Western democracies experienced 68 terrorist attacks in 2017, highlighting a threat increasingly generated not by a single form of extremism but by various extremist ideologies, according to a new analysis.
Despite their divergent worldviews, there are commonalities between the extremists driving terrorism, notes the report by the London-based Henry Jackson Society – Terrorism in the West: an age of extremes. Those who perpetrate these attacks have chosen to step outside of the democratic system as a means to achieve their objectives. Almost invariably they adhere to ideologies that fundamentally reject the liberal way of life that Western democracies have sought to maintain, says the report’s author, Tom Wilson (above):
- The number of far right terrorist attacks across the West quadrupled between 2016 and 2017.
- But 84% of all terrorism fatalities werecaused by Islamists despite the rising threat of far right terrorism.
- 8% of Islamists who launched Western terrorist attacks were previously known to authorities whereas just 4% of far right attackers were – suggesting a serious intelligence gap on the behalves of the security services.
- Far left and far right terrorism together made up 41% of terrorism across the West in 2017 – almost equalling Islamist inspired terrorism which constituted 45.8% of all attacks.
- Military personnel are increasingly coming under attack, with 10% of all attacks in the West having a military target – up from 3% in 2016.

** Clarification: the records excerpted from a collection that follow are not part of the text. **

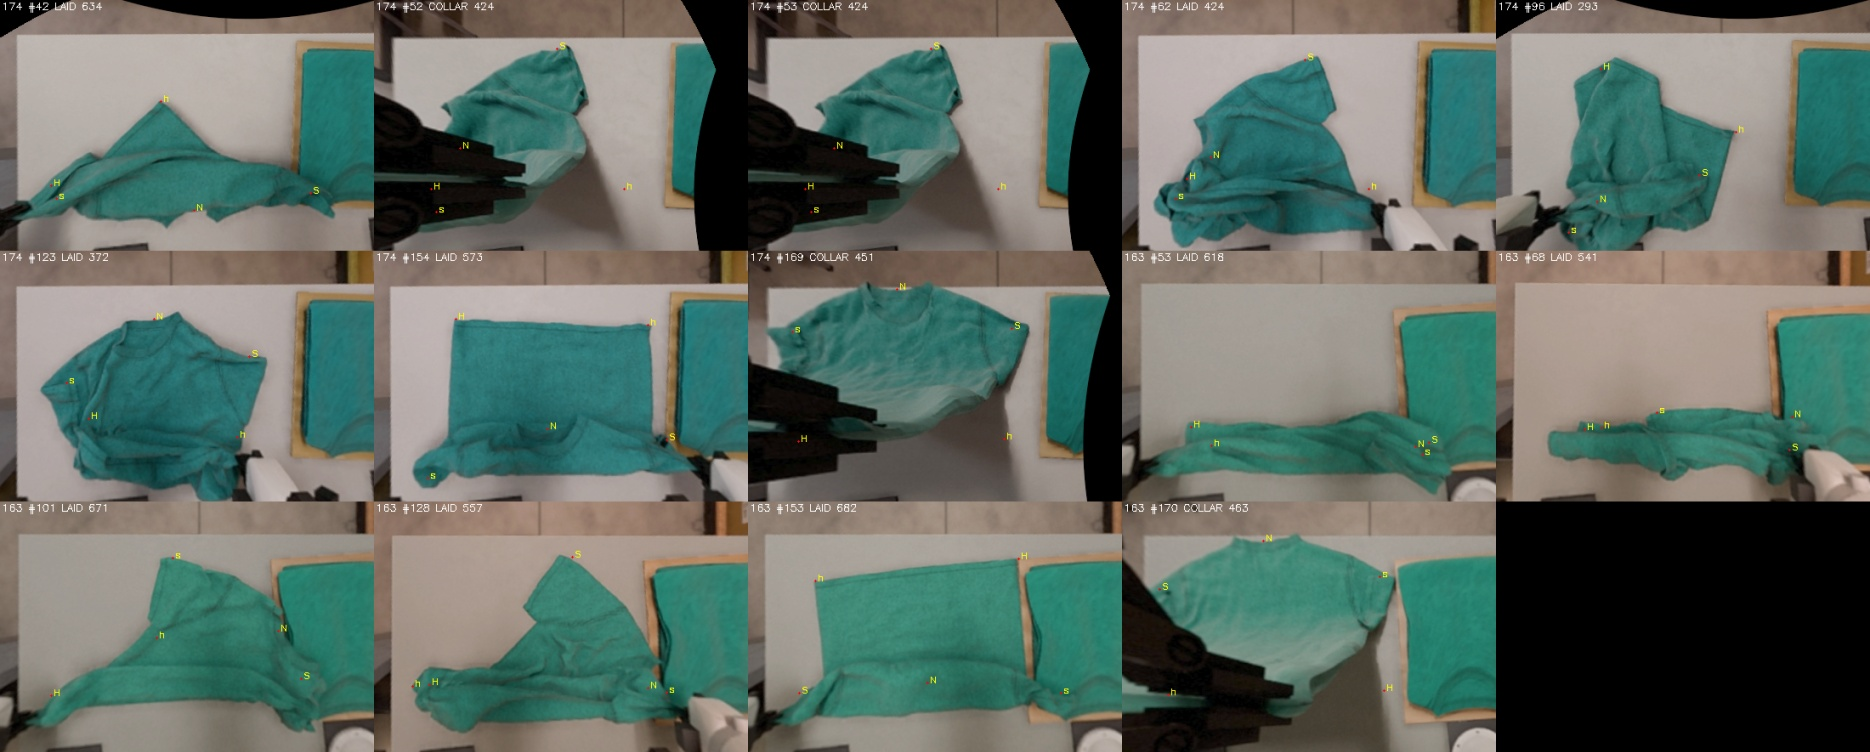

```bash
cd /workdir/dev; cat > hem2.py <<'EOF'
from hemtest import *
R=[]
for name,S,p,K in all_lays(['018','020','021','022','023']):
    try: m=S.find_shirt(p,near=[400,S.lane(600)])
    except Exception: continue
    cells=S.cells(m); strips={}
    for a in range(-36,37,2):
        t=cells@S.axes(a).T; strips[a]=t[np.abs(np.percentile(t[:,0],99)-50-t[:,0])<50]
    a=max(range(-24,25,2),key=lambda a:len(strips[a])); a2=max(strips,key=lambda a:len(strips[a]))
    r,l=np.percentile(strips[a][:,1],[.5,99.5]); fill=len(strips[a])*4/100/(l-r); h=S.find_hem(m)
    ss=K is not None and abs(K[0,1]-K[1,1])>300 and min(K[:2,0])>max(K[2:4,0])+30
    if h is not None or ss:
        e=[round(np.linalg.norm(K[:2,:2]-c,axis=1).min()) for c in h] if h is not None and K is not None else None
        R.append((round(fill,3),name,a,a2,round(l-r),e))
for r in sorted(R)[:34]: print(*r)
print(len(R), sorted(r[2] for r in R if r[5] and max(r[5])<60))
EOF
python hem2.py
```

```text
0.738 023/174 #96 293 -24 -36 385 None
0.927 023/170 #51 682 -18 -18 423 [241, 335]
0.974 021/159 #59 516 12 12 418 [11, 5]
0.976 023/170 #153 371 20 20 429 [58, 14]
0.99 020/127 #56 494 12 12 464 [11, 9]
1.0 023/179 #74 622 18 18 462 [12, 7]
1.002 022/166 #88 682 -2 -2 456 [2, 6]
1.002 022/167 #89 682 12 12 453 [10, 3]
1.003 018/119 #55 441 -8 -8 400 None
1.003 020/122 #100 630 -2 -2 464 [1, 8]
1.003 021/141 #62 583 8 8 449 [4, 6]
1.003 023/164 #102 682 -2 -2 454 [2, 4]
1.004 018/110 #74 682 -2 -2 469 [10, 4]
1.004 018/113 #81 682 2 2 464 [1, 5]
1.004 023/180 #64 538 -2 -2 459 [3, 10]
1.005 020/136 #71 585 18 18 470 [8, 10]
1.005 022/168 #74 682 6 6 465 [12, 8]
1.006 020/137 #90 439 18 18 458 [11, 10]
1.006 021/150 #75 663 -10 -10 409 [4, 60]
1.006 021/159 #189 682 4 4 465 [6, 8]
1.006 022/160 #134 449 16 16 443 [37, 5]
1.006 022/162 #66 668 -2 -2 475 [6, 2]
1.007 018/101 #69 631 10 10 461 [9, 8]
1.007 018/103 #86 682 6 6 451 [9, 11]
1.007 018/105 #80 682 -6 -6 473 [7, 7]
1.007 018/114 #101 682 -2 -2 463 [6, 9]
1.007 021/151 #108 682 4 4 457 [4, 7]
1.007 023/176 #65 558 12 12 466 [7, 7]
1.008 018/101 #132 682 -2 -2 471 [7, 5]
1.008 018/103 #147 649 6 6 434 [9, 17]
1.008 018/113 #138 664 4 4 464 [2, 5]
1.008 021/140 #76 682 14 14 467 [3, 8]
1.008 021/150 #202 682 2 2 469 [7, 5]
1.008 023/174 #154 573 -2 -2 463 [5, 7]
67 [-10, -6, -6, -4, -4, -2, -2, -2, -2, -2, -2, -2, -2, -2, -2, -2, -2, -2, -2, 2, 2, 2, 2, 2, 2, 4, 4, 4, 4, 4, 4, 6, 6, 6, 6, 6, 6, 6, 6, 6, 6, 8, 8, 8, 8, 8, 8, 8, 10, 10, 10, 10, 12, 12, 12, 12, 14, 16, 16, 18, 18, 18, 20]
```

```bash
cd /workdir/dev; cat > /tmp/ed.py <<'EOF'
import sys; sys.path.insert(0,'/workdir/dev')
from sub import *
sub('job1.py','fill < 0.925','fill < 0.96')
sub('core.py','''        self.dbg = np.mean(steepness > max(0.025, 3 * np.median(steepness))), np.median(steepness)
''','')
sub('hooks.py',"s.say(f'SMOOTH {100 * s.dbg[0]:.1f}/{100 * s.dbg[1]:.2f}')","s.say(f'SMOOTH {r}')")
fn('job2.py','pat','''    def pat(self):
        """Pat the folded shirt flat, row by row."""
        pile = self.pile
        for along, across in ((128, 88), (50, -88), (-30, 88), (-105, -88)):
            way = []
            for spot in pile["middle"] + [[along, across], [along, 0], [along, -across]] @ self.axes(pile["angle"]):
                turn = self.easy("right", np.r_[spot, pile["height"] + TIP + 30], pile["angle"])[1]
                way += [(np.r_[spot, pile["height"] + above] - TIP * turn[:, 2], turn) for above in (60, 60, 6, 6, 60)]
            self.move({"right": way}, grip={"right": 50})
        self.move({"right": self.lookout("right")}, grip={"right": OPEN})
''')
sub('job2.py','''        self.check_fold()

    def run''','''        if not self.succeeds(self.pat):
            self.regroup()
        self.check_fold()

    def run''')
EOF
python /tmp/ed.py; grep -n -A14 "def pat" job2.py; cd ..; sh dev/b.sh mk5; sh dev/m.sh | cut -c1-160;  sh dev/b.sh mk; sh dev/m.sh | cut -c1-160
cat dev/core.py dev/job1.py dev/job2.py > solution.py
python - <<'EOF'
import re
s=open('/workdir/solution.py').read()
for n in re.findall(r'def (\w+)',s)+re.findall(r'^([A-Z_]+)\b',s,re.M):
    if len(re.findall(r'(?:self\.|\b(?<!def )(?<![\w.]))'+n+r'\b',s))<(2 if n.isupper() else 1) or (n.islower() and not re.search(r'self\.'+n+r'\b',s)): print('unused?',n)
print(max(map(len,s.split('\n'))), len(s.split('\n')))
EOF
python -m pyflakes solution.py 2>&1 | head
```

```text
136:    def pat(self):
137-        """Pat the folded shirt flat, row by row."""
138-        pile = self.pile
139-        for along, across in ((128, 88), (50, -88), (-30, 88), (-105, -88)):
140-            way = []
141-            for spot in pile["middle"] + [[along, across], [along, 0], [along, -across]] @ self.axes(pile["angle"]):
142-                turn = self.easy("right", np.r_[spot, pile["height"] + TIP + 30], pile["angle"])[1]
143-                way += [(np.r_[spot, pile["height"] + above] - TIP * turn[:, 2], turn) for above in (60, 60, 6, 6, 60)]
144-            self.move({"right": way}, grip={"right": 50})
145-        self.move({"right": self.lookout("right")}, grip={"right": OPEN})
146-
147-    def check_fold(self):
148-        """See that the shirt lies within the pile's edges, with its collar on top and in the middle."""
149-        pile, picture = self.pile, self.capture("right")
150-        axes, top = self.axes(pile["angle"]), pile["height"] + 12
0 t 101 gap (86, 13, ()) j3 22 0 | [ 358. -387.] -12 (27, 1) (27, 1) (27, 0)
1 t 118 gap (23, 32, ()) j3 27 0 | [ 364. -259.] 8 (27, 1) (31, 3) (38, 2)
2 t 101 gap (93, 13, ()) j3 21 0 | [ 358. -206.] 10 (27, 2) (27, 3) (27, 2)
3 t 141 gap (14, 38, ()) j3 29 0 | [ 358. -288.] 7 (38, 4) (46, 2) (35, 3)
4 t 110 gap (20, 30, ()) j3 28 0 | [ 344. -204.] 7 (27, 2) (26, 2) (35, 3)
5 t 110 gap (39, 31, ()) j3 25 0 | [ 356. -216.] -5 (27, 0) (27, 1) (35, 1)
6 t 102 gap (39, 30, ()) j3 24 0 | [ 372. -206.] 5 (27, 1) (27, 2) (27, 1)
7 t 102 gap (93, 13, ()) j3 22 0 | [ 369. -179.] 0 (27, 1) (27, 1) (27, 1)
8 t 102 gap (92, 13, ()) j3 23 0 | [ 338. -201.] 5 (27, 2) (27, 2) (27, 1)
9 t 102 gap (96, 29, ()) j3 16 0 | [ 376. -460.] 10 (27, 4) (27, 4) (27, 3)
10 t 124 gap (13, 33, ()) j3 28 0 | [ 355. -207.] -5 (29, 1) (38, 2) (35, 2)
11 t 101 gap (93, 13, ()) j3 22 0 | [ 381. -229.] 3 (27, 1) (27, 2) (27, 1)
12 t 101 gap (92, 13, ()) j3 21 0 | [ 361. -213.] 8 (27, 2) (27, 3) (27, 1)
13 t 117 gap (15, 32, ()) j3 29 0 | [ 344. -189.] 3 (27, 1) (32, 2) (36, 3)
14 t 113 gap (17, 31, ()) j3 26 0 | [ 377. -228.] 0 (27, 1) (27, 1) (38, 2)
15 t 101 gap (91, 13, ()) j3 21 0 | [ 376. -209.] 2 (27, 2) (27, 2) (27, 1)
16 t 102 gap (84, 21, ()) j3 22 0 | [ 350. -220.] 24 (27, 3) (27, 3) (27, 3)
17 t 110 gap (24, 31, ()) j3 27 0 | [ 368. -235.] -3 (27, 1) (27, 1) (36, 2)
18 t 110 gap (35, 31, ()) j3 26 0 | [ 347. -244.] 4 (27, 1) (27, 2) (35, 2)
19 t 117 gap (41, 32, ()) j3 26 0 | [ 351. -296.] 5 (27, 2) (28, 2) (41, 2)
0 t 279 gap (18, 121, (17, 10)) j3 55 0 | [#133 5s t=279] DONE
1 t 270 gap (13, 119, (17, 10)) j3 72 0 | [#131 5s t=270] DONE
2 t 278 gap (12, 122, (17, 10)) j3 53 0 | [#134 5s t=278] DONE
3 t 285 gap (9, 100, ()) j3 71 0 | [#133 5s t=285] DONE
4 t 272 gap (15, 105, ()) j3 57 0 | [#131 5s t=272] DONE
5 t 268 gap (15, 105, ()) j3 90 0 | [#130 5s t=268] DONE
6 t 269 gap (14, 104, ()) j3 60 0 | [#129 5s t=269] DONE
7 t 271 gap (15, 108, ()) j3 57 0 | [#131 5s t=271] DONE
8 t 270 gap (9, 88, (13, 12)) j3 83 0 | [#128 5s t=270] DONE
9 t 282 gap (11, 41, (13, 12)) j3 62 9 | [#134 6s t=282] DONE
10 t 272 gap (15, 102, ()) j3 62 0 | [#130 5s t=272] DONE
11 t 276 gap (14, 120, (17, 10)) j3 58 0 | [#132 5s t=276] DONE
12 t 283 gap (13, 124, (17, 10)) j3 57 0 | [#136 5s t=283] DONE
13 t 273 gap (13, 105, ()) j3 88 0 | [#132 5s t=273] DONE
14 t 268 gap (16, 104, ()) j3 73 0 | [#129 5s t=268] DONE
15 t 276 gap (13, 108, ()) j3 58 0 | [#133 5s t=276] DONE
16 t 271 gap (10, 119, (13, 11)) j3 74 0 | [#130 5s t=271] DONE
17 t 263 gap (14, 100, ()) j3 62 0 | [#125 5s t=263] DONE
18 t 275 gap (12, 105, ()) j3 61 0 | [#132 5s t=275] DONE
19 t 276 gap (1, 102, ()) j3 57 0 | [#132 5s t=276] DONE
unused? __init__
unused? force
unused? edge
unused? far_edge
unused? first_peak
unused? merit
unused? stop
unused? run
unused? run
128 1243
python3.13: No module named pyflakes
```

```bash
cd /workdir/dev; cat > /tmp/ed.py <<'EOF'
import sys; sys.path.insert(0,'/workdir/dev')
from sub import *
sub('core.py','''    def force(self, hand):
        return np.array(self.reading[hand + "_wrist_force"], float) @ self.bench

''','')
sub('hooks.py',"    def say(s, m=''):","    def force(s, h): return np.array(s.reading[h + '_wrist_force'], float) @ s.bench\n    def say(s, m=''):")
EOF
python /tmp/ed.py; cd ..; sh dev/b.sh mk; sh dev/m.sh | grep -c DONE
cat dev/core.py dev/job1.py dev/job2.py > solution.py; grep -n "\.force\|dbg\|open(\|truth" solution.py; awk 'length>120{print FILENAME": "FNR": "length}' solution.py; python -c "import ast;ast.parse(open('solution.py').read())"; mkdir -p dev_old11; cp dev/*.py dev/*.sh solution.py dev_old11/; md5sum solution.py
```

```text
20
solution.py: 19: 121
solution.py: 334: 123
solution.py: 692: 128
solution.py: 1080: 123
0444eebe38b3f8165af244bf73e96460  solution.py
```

- Terrorism is up across the West by 9%.
- The number of terrorist attacks aimed at the UK increased from 5 to 13 of which the number of Islamist attacks increased from 2 to 6. The number of separatist/nationalist attacks also rose from 2 to 6.
- 7% of Islamist Assailants were either immigrants or visitors (illegally or legally) to the country they attacked.
- As the UK in particular knows to its cost, there has been a significant increase in the use of vehicles as weapons, with a tripling in the number of attacks involving vehicles between 2016 and 2017.